Ouro em Queda Livre em 2026: BTG Vê Oportunidade em Mineradoras Latino-Americanas com Potencial de Alta

Por Vinícius Hoffmann Machado17 jun 20268 min de leitura
Ouro em Queda Livre em 2026: BTG Vê Oportunidade em Mineradoras Latino-Americanas com Potencial de Alta

Resumo

Ouro em Queda Livre em 2026: BTG Vê Oportunidade em Mineradoras Latino-Americanas com Potencial de Alta

O cenário para o ouro em 2026 tem surpreendido até os investidores mais experientes. Após atingir uma máxima histórica de US$ 5.595 por onça no final de janeiro, o metal precioso acumulou uma queda expressiva de cerca de 25% até o início de junho. Para aqueles que veem o ouro como um porto seguro tradicional, essa desvalorização pode parecer contraditória, mas o BTG Pactual enxerga uma janela de oportunidade única.

Segundo os analistas do banco, a recente correção do preço do ouro tem características técnicas e temporárias. Essa volatilidade criou um dos ambientes mais atrativos dos últimos anos para quem busca investir em mineradoras de ouro na América Latina. A análise sugere que, apesar das flutuações de curto prazo, os fundamentos de longo prazo permanecem sólidos.

O que tem levado o ouro a cair tanto em 2026? Diversos fatores macroeconômicos e técnicos explicam o movimento. A resiliência da economia americana, evidenciada por relatórios de emprego acima das expectativas, reduziu as apostas em cortes de juros pelo Federal Reserve. Além disso, a inflação persistente, com índices de preços ao consumidor e produtor acima da meta, reforça a expectativa de juros elevados por mais tempo, o que historicamente prejudica ativos sem rendimento próprio como o ouro.

Valor Econômico

Desvendando os Fatores da Queda do Ouro em 2026

A principal causa por trás da desvalorização do ouro em 2026 foi a forte resiliência da economia dos Estados Unidos. O relatório de emprego, divulgado em 5 de junho, mostrou a criação de vagas acima do esperado pelo mercado. Essa performance robusta diminuiu as expectativas de cortes na taxa de juros pelo Federal Reserve (Fed), impactando diretamente o ouro.
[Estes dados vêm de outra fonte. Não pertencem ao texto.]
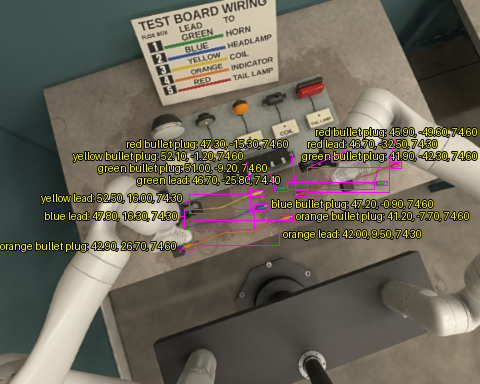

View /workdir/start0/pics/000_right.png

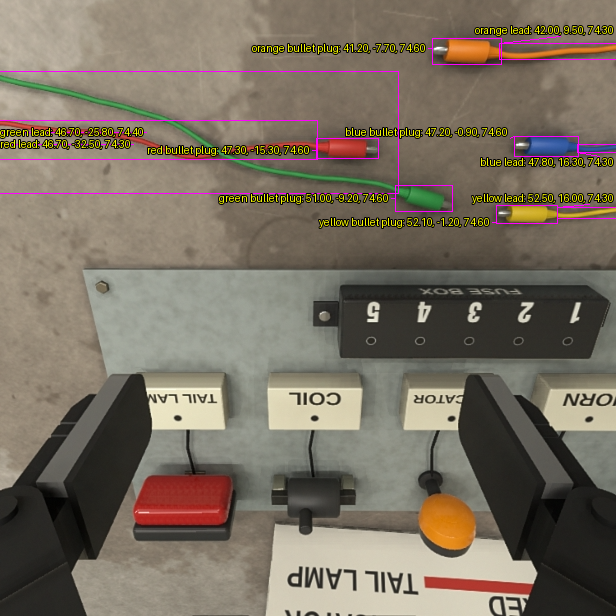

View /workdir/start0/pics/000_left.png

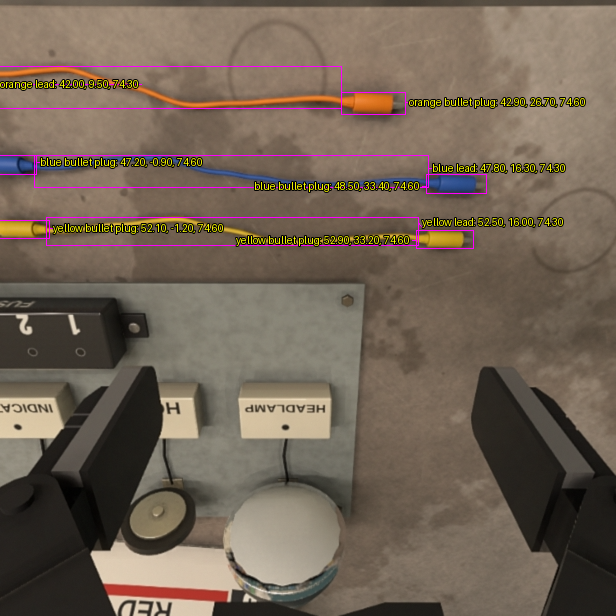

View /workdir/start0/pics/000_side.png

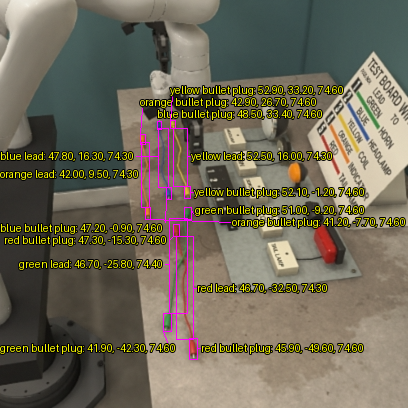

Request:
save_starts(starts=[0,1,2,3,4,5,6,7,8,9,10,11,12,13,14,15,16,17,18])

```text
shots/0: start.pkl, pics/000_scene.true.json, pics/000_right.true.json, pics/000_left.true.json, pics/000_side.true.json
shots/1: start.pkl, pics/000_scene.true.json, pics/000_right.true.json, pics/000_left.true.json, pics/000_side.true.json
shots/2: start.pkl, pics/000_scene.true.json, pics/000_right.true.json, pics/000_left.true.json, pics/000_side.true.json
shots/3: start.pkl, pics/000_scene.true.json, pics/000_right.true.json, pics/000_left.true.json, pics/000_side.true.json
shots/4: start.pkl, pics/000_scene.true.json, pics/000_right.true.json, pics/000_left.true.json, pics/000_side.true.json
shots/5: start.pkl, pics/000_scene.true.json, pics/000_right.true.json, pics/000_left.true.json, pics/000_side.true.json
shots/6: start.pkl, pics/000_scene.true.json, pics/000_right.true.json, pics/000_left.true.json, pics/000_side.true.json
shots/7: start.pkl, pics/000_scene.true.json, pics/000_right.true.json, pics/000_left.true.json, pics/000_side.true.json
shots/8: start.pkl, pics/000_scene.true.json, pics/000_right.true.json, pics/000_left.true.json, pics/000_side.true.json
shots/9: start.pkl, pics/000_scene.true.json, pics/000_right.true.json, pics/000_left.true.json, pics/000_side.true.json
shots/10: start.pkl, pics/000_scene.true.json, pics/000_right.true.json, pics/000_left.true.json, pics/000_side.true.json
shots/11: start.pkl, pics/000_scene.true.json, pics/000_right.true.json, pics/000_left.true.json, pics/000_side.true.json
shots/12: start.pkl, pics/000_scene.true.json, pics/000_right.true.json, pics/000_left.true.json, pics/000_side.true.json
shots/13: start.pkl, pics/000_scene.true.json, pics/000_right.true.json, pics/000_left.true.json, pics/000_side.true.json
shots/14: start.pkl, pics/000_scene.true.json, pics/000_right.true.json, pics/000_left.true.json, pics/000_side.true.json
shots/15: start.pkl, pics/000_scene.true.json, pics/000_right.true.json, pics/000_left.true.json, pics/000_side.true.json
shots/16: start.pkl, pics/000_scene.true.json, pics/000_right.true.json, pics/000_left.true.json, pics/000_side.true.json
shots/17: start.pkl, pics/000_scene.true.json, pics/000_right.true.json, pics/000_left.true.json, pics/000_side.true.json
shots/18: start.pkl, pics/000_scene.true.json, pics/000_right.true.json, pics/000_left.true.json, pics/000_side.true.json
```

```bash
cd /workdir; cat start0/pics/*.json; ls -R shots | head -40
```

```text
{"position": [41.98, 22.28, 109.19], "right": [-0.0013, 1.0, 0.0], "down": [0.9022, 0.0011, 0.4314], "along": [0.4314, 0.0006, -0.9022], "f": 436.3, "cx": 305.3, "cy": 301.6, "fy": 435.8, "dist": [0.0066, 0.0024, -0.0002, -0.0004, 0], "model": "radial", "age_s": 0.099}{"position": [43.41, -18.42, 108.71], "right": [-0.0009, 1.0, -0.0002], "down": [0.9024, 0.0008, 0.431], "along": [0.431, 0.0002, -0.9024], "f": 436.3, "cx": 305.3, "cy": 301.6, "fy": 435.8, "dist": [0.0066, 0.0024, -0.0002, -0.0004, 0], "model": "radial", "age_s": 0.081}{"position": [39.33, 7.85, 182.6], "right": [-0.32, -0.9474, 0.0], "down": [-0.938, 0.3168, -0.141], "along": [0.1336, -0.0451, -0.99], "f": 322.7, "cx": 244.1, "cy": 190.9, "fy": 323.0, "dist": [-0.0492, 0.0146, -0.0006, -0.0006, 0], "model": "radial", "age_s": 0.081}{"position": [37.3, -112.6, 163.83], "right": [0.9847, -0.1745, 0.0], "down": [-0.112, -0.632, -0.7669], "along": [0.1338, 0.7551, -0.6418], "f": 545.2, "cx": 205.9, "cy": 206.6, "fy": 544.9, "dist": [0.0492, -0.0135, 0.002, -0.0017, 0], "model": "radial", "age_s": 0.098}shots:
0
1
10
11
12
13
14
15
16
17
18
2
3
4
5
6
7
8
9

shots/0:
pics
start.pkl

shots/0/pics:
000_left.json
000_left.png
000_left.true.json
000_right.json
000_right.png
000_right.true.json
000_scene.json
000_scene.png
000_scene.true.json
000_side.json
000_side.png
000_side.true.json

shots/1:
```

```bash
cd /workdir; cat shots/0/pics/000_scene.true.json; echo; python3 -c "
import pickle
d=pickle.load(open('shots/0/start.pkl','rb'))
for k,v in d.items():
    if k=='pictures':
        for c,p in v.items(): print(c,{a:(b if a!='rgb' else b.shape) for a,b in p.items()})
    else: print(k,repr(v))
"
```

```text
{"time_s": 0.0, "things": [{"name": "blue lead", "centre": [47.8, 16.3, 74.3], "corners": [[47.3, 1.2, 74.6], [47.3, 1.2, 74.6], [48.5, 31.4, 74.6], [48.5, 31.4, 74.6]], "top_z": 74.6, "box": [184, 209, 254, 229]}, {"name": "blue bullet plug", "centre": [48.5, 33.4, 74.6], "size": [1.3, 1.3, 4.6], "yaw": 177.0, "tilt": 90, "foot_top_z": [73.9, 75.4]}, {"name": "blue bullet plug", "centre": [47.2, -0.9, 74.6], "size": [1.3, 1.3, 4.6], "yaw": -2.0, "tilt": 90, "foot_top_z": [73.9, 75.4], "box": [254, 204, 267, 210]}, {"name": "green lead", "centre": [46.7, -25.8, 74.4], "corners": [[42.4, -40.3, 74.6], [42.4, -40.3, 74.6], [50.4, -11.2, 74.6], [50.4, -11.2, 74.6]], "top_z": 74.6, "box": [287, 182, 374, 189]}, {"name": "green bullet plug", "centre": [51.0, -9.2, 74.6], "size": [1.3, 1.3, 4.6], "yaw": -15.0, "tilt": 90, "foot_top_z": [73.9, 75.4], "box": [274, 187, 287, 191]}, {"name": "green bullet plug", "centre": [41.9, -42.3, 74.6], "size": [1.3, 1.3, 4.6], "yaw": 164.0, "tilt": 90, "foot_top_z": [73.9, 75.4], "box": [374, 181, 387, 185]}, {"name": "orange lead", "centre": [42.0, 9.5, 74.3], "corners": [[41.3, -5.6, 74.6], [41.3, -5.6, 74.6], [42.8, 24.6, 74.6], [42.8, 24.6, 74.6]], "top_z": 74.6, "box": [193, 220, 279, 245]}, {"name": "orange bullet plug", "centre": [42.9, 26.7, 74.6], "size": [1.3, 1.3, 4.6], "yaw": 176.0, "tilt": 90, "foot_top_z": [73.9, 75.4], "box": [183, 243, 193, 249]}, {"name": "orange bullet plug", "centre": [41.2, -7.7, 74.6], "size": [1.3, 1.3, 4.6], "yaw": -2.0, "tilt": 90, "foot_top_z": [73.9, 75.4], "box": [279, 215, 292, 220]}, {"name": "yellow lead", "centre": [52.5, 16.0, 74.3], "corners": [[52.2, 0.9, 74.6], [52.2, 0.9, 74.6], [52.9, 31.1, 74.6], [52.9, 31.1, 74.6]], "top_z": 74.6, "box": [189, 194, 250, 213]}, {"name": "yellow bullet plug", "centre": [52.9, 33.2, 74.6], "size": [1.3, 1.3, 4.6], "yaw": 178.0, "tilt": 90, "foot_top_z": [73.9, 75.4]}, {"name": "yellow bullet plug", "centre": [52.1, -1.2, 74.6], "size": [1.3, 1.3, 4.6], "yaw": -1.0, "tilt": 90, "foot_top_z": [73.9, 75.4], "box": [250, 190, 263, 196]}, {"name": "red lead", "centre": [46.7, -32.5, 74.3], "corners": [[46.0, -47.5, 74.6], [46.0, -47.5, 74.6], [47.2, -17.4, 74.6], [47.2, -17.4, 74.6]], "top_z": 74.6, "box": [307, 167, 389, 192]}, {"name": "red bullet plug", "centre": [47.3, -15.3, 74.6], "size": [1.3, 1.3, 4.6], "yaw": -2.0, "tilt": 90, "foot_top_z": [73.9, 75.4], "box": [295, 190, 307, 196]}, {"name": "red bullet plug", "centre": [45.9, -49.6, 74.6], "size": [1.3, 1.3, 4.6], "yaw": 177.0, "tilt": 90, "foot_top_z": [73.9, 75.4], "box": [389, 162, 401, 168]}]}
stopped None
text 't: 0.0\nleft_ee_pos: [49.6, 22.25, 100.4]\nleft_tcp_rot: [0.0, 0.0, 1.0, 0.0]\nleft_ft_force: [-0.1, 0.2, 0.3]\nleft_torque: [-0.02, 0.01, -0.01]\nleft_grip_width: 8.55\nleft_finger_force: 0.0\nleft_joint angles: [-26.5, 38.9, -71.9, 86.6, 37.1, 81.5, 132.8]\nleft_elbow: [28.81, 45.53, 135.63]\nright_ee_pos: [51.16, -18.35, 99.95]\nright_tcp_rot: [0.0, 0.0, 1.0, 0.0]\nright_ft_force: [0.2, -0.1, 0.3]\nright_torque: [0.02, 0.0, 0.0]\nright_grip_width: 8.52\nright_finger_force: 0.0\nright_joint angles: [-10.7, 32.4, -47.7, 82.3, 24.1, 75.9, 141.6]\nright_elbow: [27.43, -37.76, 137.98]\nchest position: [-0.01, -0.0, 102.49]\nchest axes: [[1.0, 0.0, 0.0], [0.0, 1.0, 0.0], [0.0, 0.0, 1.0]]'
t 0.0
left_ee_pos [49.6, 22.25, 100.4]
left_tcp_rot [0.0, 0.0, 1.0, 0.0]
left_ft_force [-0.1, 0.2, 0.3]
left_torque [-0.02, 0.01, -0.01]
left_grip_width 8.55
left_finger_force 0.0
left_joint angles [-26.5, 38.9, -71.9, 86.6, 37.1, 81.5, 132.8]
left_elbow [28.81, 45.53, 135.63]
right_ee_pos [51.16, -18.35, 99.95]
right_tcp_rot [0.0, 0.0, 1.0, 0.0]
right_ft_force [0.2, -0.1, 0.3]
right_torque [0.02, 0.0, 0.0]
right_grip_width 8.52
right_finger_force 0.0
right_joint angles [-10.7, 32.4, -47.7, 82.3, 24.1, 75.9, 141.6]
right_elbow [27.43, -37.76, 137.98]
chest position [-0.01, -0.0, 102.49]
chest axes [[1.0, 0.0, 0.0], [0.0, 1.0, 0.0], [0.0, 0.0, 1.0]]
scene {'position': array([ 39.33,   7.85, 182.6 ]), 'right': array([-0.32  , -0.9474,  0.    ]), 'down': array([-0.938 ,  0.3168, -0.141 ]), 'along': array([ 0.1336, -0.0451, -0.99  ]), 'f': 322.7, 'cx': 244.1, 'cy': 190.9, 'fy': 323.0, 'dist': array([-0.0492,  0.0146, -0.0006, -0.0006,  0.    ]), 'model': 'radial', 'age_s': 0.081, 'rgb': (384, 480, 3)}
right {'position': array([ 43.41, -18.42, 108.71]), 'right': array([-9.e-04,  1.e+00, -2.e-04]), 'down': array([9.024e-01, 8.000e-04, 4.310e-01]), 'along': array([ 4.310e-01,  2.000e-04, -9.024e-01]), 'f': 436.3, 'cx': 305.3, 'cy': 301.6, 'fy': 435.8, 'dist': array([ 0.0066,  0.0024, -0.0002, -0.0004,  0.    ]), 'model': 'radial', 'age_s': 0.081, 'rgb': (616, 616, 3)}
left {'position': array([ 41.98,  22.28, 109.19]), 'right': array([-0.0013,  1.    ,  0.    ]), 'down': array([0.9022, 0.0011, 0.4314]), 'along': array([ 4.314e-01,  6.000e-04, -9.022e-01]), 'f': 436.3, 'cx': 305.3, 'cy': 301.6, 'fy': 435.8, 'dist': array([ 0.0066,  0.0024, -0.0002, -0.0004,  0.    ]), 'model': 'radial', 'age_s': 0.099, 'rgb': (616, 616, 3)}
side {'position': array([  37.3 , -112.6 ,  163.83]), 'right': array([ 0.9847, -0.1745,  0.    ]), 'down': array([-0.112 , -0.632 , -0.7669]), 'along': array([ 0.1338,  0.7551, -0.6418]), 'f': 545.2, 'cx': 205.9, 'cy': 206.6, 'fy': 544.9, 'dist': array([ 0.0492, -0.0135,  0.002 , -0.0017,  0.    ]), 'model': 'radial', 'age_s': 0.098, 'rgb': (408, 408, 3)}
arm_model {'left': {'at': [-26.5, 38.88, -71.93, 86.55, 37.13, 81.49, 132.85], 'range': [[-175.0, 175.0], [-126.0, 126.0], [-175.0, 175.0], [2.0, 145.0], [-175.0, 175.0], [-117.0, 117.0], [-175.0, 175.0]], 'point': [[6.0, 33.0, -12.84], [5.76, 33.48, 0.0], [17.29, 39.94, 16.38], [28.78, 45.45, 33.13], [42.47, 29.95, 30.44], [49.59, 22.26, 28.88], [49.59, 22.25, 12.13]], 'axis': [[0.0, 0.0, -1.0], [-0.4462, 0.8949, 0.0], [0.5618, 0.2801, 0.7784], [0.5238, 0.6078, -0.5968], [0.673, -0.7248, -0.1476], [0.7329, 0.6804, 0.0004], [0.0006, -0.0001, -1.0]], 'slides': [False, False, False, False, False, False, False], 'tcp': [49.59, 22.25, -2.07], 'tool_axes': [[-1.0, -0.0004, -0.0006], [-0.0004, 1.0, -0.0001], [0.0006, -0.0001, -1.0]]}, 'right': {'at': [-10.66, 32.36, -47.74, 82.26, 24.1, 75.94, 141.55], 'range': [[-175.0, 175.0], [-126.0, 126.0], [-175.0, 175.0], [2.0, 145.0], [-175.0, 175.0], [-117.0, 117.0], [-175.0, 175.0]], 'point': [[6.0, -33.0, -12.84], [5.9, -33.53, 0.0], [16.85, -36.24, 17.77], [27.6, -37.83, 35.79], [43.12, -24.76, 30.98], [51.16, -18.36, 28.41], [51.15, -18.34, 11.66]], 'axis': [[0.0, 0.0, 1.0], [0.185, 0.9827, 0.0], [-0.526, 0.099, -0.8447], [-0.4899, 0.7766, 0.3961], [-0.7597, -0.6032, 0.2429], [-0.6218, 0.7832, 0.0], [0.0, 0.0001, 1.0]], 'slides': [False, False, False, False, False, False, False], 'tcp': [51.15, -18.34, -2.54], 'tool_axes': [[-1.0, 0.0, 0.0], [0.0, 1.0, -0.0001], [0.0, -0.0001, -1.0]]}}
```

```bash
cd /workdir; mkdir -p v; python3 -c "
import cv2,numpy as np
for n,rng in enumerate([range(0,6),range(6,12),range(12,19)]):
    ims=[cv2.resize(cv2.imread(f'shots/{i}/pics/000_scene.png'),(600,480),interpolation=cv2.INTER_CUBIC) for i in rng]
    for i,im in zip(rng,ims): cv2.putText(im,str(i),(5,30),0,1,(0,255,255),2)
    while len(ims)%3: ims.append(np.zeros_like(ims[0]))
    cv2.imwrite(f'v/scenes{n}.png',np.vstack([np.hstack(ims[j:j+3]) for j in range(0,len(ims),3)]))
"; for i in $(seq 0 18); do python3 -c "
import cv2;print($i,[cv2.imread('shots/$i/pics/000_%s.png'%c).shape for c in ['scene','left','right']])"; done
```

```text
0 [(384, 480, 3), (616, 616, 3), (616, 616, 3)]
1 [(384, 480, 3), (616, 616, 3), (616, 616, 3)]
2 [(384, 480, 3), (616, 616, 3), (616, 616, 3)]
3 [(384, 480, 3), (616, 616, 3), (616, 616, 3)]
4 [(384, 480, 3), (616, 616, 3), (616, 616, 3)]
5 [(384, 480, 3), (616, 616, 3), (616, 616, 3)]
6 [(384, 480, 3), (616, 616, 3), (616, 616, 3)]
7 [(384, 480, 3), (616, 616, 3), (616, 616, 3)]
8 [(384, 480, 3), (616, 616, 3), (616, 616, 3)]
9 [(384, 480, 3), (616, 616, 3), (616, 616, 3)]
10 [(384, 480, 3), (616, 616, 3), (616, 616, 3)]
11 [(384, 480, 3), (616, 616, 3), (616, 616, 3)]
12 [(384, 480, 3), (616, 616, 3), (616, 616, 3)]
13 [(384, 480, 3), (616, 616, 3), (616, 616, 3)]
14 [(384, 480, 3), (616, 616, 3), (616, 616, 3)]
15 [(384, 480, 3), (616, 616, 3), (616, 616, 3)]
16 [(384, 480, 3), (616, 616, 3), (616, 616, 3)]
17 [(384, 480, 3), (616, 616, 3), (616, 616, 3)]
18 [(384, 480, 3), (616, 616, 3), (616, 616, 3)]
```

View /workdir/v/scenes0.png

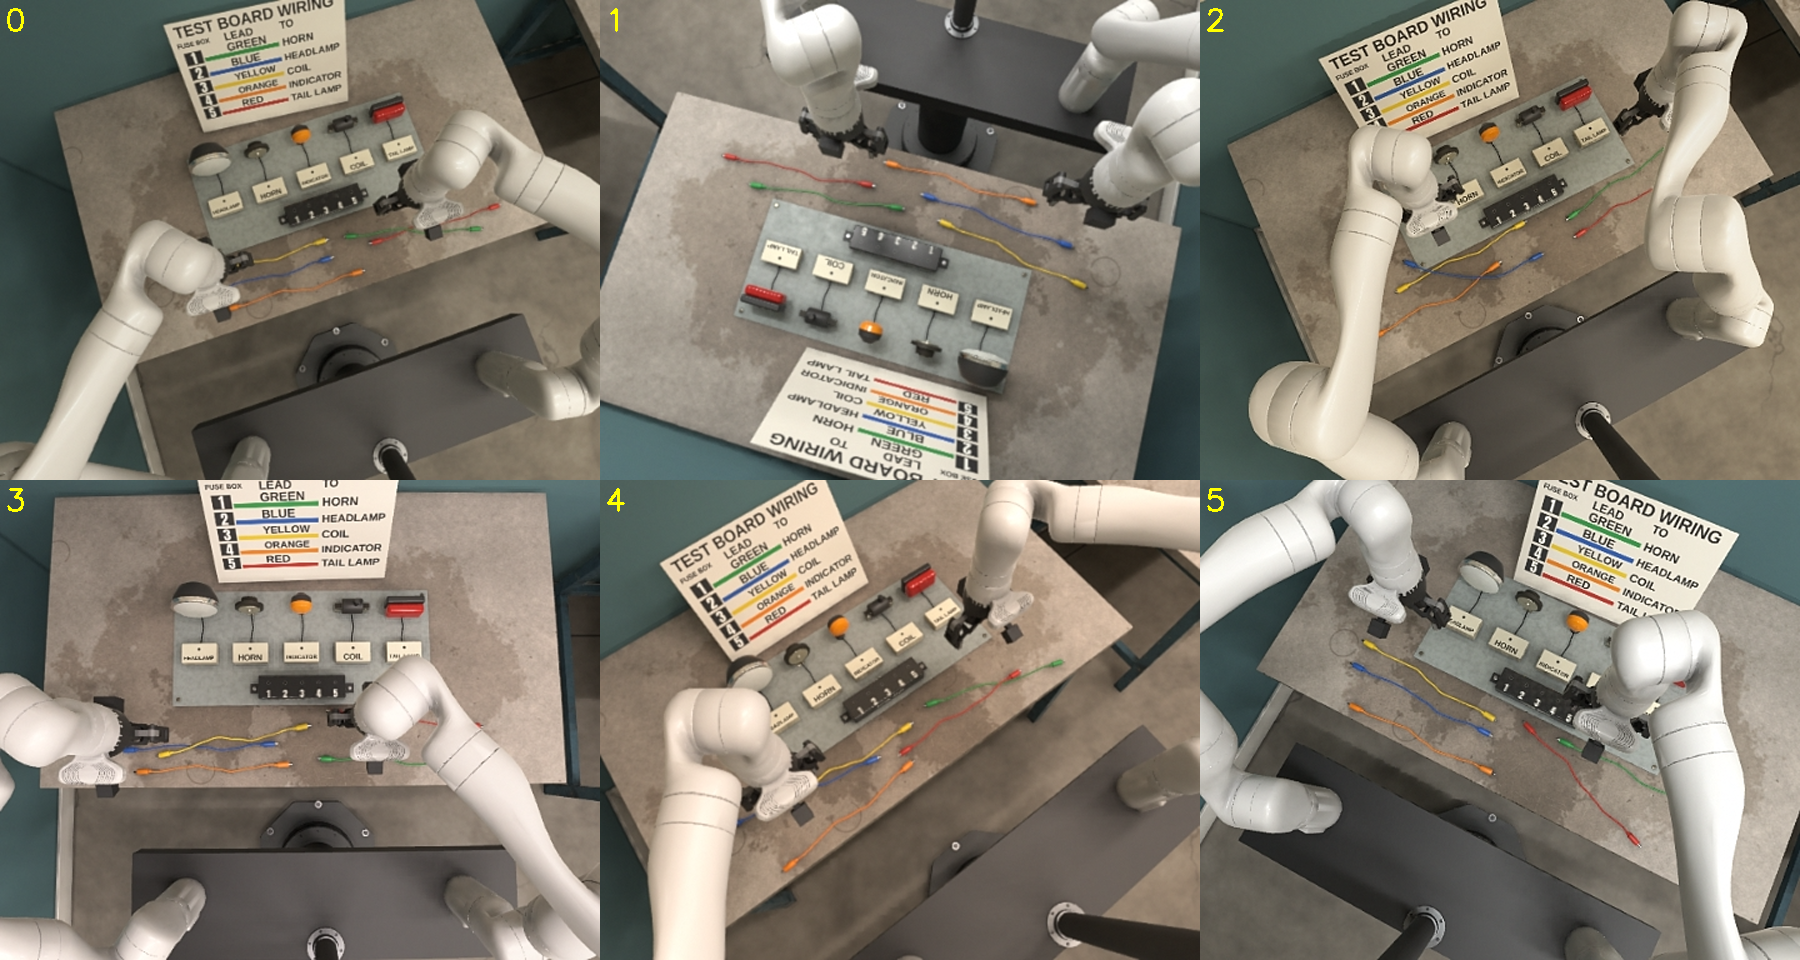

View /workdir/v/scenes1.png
Como consequência direta, o ouro registrou sua maior queda diária em mais de três meses. Naquele pregão específico, os contratos para agosto recuaram 3,1%, encerrando o dia a US$ 4.365 por onça-troy. Ao longo da semana, as perdas acumuladas chegaram a 5%, sinalizando uma pressão vendedora significativa no mercado.

A inflação também continua a ser um fator de pressão sobre as expectativas econômicas. O índice de preços ao consumidor (CPI) atingiu 4,2% em maio, enquanto o núcleo do PCE, indicador preferido pelo Fed, permaneceu em 3,3%, ambos acima da meta de 2%. Adicionalmente, o índice de preços ao produtor (PPI) avançou 6,5%, alimentando os temores de que as taxas de juros permaneçam elevadas por um período prolongado. Historicamente, esse ambiente é desfavorável ao ouro, pois ele não oferece rendimento próprio e perde competitividade frente a títulos públicos americanos com retornos mais atrativos.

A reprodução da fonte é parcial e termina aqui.